- Born: Michael Elliott 17 July 1946 Sunderland, County Durham, England
- Died: 23 December 2014 (aged 68)
- Other name: Mike the Mouth
- Occupations: Stand-up comedian, actor, radio personality, comedian

= Mike Elliott (comedian) =

English stand-up comedian (1946–2014)

Michael Elliott (17 July 1946 – 23 December 2014), also known as Mike the Mouth, was an English comedian, actor, television presenter and radio personality.

==Early life==
Elliott was born in Sunderland. He attended St Cuthbert's RC Primary in Grindon, Sunderland, and St Aidan's RC Grammar School in Ashbrooke, Sunderland. He later taught English and Drama at Hartlepool's Dyke House School.

Elliot was part of The Northern Front Folk Band which was really just a year long experiment with something called "folk music hall". To this end a club was started in The Londonderry pub in Sunderland – with Elliott being the driving force as organiser and compere. The group with Mike alongside both Ed Pickford and Nick Fenwick were amazingly popular on the folk music circuit.

In 1983, he first found national fame on At Last, It's Mike Elliott, broadcast on Channel 4. For several years, he was a mainstay of Lindisfarne's UK tours, working as warm up and compere.

He released two albums on Newcastle-based Rubber Records: Out of the Brown RUB 025 (1976) and At Last It's Mike Elliott RUB 044 (1982).
In 1992, Elliott returned to work for Tyne Tees Television, presenting a number of regional documentary series, including Down Colliery Way, about miners in England's northeast.

===Acting===
Elliott had a number of acting roles, including the boxing coach George Watson in Billy Elliot, and a number of roles in television drama series, including Crocodile Shoes, Byker Grove, Spender, Harry, and New Voices. He played a taxi driver in Goal and Goal! 3: Taking on the World.

===Radio===
In February 1995, Elliott was given a new nickname as "Mike the Mouth" when he launched the first late night talk show on 100-102 Century FM in the North East. He was suspended in his first year at the station for swearing at a woman caller who said she was a benefits swindler, but was reinstated after fans protested outside of the station's studios in Gateshead. In January 2000, he was taken off the air in the middle of his show, following an expletive-filled outburst at a caller. Bosses sacked him, assuming, from his behavior and slurred speech, that he was drunk. However, Elliott claimed that his "strange behavior" was caused by combining two glasses of wine during a family meal with the cold remedies Benylin and Night Nurse. In June that year, he was reinstated by the station.

In 2001, he launched a board game called Social Insecurity, with some similarities to Monopoly.

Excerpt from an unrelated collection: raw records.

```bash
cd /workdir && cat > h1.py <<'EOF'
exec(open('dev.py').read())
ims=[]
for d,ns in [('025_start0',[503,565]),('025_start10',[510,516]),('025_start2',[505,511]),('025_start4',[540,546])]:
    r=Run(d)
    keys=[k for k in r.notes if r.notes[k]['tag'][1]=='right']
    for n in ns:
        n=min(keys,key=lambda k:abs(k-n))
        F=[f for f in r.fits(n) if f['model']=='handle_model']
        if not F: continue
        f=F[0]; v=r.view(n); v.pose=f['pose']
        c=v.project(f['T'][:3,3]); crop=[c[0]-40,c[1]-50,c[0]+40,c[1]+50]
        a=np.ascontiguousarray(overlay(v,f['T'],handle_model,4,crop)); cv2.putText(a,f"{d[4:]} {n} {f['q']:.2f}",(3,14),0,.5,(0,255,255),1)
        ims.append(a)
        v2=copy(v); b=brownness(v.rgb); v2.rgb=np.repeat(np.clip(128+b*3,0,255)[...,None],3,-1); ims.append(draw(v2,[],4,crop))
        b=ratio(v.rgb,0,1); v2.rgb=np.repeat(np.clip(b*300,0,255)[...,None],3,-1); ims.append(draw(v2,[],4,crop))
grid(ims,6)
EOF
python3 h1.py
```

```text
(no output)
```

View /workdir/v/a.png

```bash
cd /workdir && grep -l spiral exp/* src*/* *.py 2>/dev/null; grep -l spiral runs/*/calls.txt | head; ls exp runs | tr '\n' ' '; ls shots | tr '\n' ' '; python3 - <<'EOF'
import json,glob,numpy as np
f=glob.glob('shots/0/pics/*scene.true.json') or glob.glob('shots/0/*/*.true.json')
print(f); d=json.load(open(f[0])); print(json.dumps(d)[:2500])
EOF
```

In December 2002, a new Mike Elliott radio show launched on North East Magic Radio in the same slot as his previous program. However, on MW, it failed to gain the same number of listeners that the Century FM series had achieved and Elliott was released from his contract in July 2003. In December 2003, Elliott went back on air on Sunderland's Sun FM. In January 2006, the series was re-branded North South Divided, pitching the northern stations of the Local Radio Company against their southern counterparts. Broadcast over almost 30 stations, this was the first time listeners outside of the North East had a taste of Elliott, alongside another presenter, Alex Dyke (who was later replaced by Carol McGiffin). On 5 July 2006, North South Divided ended.

==Death==
On 23 December 2014, Elliott died of esophageal cancer at age 68.